La deuxième mesure concerne une plus libre circulation des capitaux. Sachant que la Tunisie à l’instar des autres pays en voie de développement économise peu, mais nécessite cependant d’importants investissements. La circulation des capitaux étrangers vers un pays comme le notre peut l’aider à accroître sa productivité, et à améliorer sa qualité de vie. Par conséquent, la Tunisie doit ouvrir davantage son marché de capitaux, pas seulement aux investisseurs étrangers mais aussi aux investisseurs tunisiens désireux d’investir à l’étranger.

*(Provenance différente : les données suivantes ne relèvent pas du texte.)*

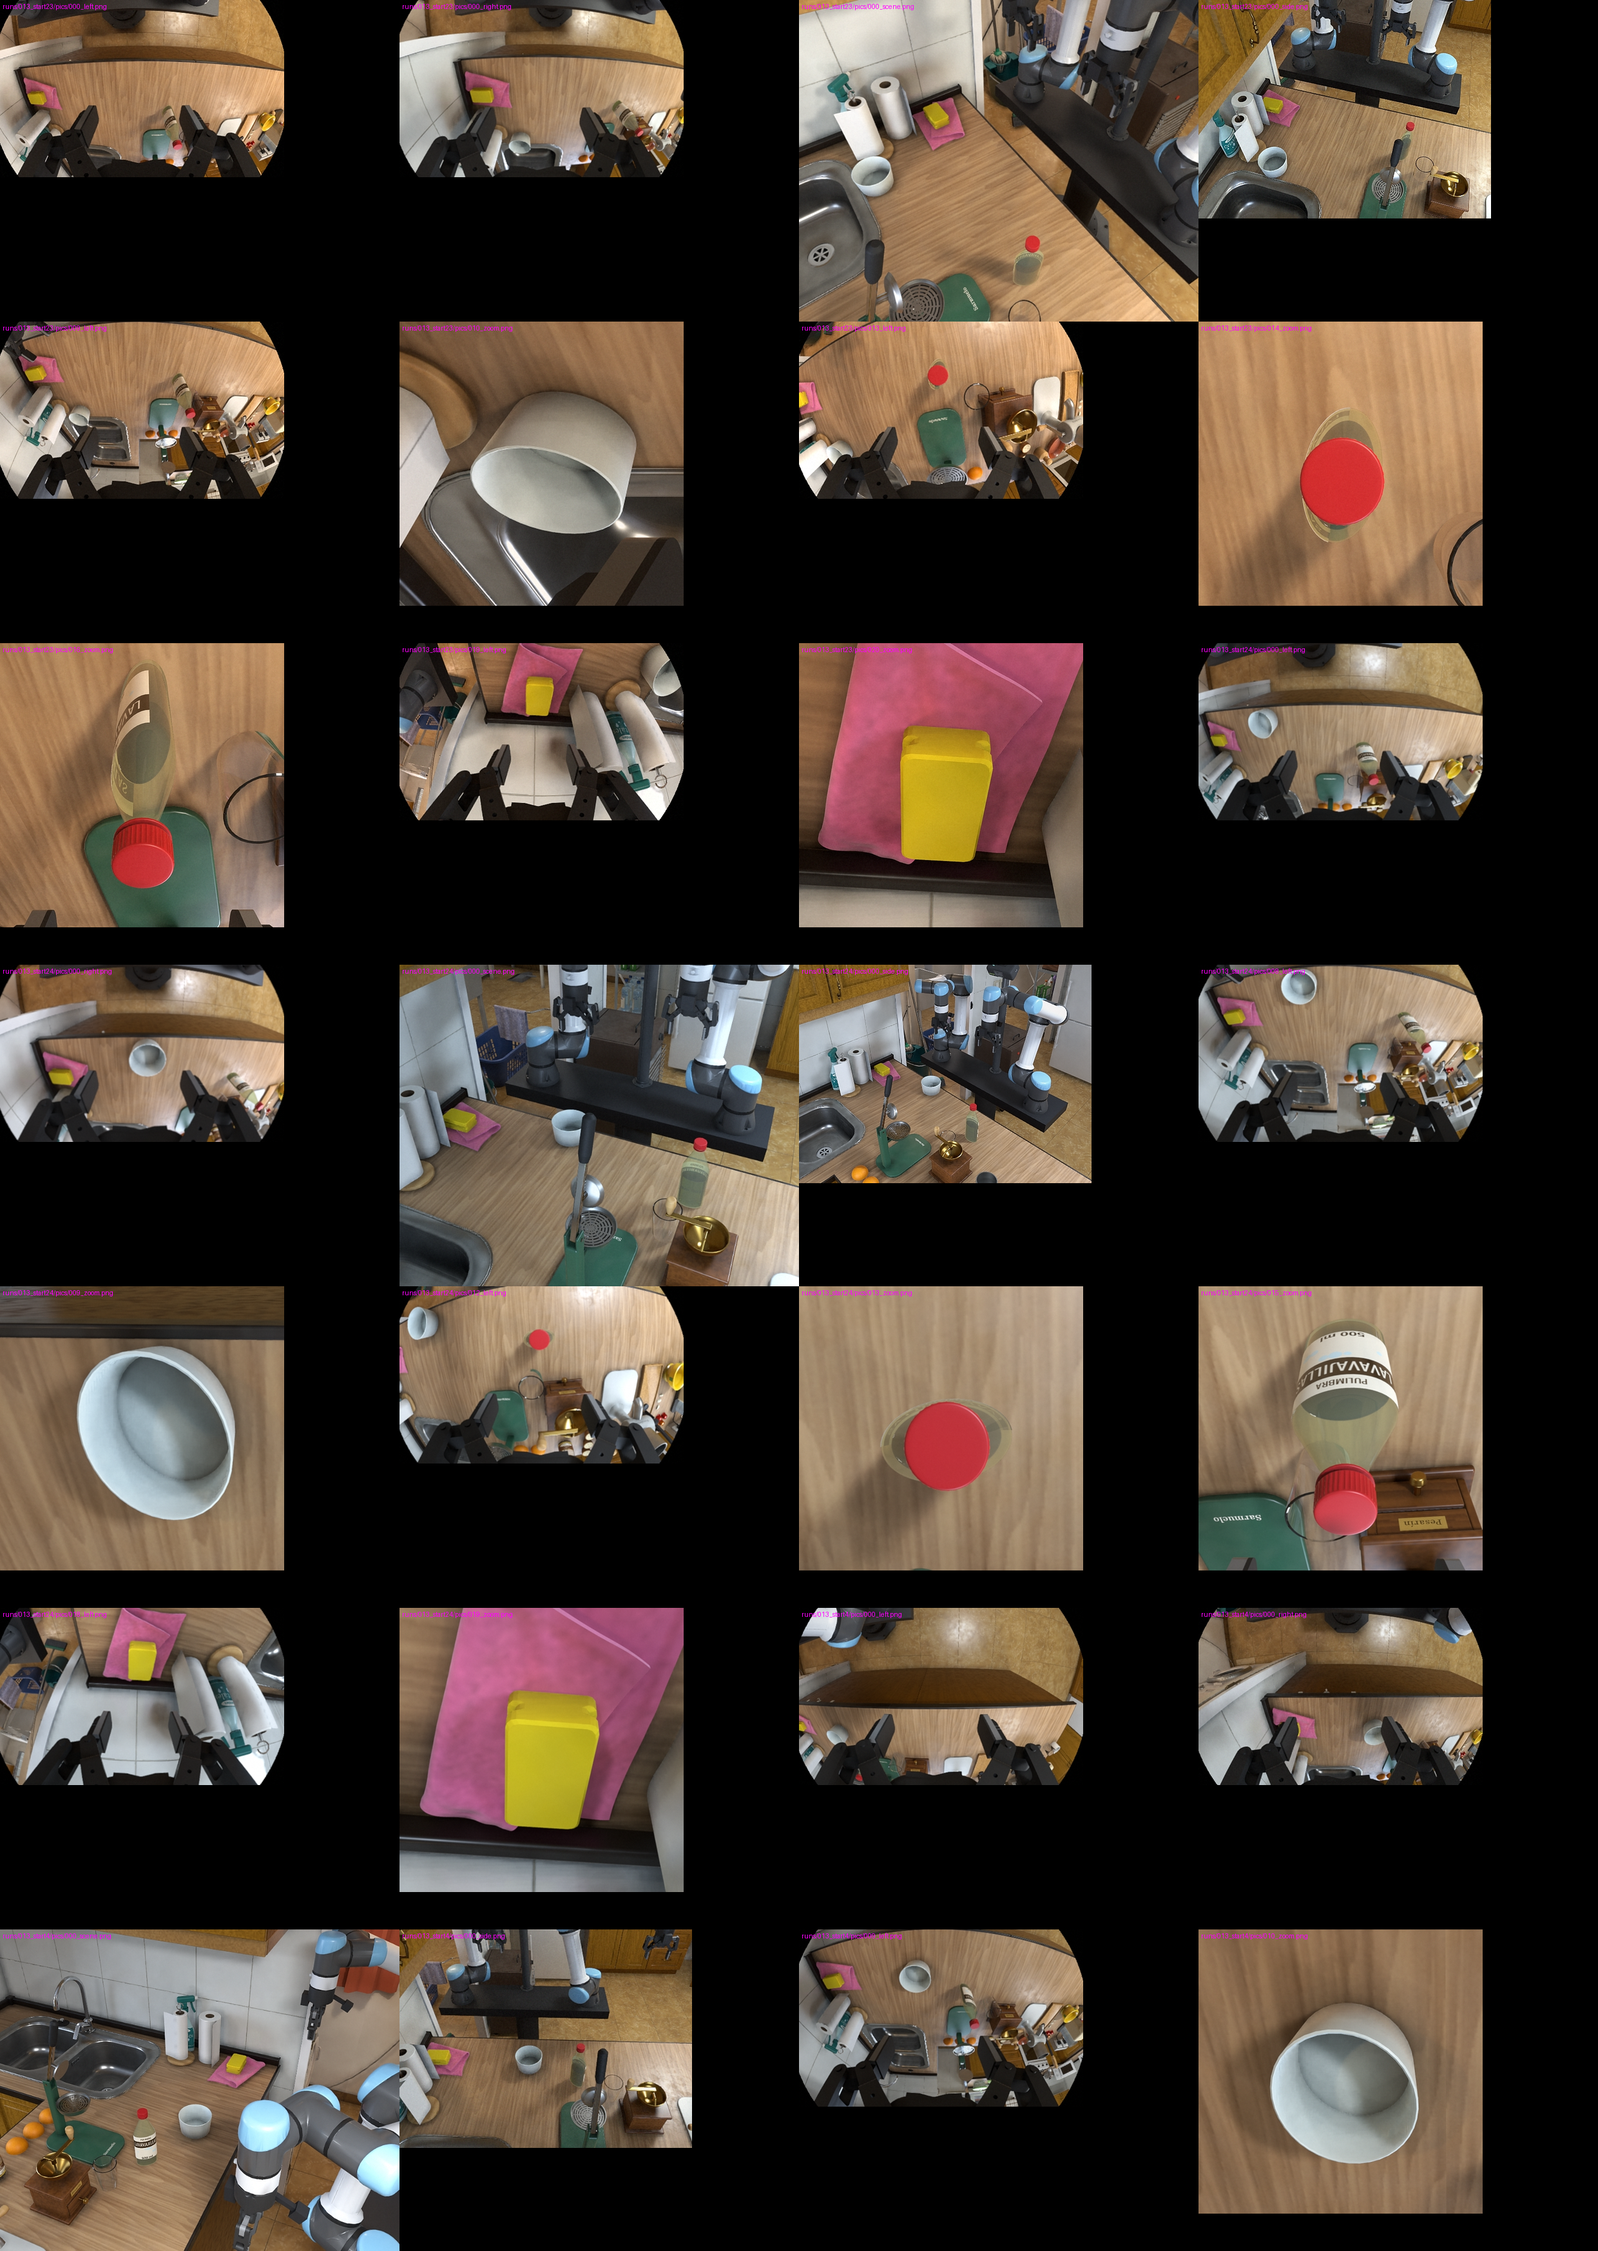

Notons que la libéralisation encourage les bonnes politiques : les Etats qui ont des gouvernements stables, des règles de droit justes et solides, bref, un climat des affaires attrayant, attireront mécaniquement plus de capitaux. De plus, les contrôles de capitaux sont totalement inefficaces sur le plan micro-économique, car ils sont de nature à empêcher l’allocation optimale des ressources. Pour être plus clair, l’argent n’est pas autorisé à circuler vers les entreprises ou les investissements qui sont les plus efficaces. Souvenez-vous des conglomérats bâtis par l’ancien dictateur et ses sbires. Les contrôles ont aussi des coûts administratifs très élevés, développant ainsi la fraude et la corruption. La Tunisie en était un exemple frappant sous l’ère Ben Ali.

 

La troisième mesure concerne le désendettement du pays. En effet, l’endettement est un obstacle majeur au développement durable de notre pays. La Tunisie comme beaucoup d’autres pays en voie de développement consacre une bonne partie de son budget au remboursement de sa dette, ce qui laisse peu d’argent pour soutenir son économie ou pour couvrir ses dépenses sociales, comme l’éducation et la santé. Ainsi, le service de la dette peut aussi absorber la plupart des devises étrangères que notre pays détient en échange de ses exportations, lui laissant peu de devises pour financer ses importations de première nécessité.

 

La quatrième mesure sera pour la Tunisie son action concrète de lutte contre la corruption et la fraude fiscale. Cela devra se faire par l’établissement d’un véritable cadre légal et professionnel répondant aux normes internationales et suffisant pour réguler ces phénomènes, notamment les recommandations du GAFI (le Groupe d’action financière). Ainsi, la Tunisie devra se doter d’instruments juridiques lui permettant d’éliminer le secret bancaire, à introduire davantage de transparence sur la propriété de capitaux d’entreprises et à confisquer les sommes qui émanent d’activités criminelles.

 

Ces différentes mesures ne sont qu’un échantillon d’un sous-ensemble de réformes que le ou les futurs gouvernements devront s’appliquer à mettre en œuvre afin de consolider les acquis institutionnels hérités depuis l’indépendance. Le choix de telles mesures me semble être prioritaire, étant donné la situation actuelle post révolution, même s’il n’a ni la vocation, ni la prétention à être un ensemble exhaustif de mesures dont notre pays a cruellement besoin.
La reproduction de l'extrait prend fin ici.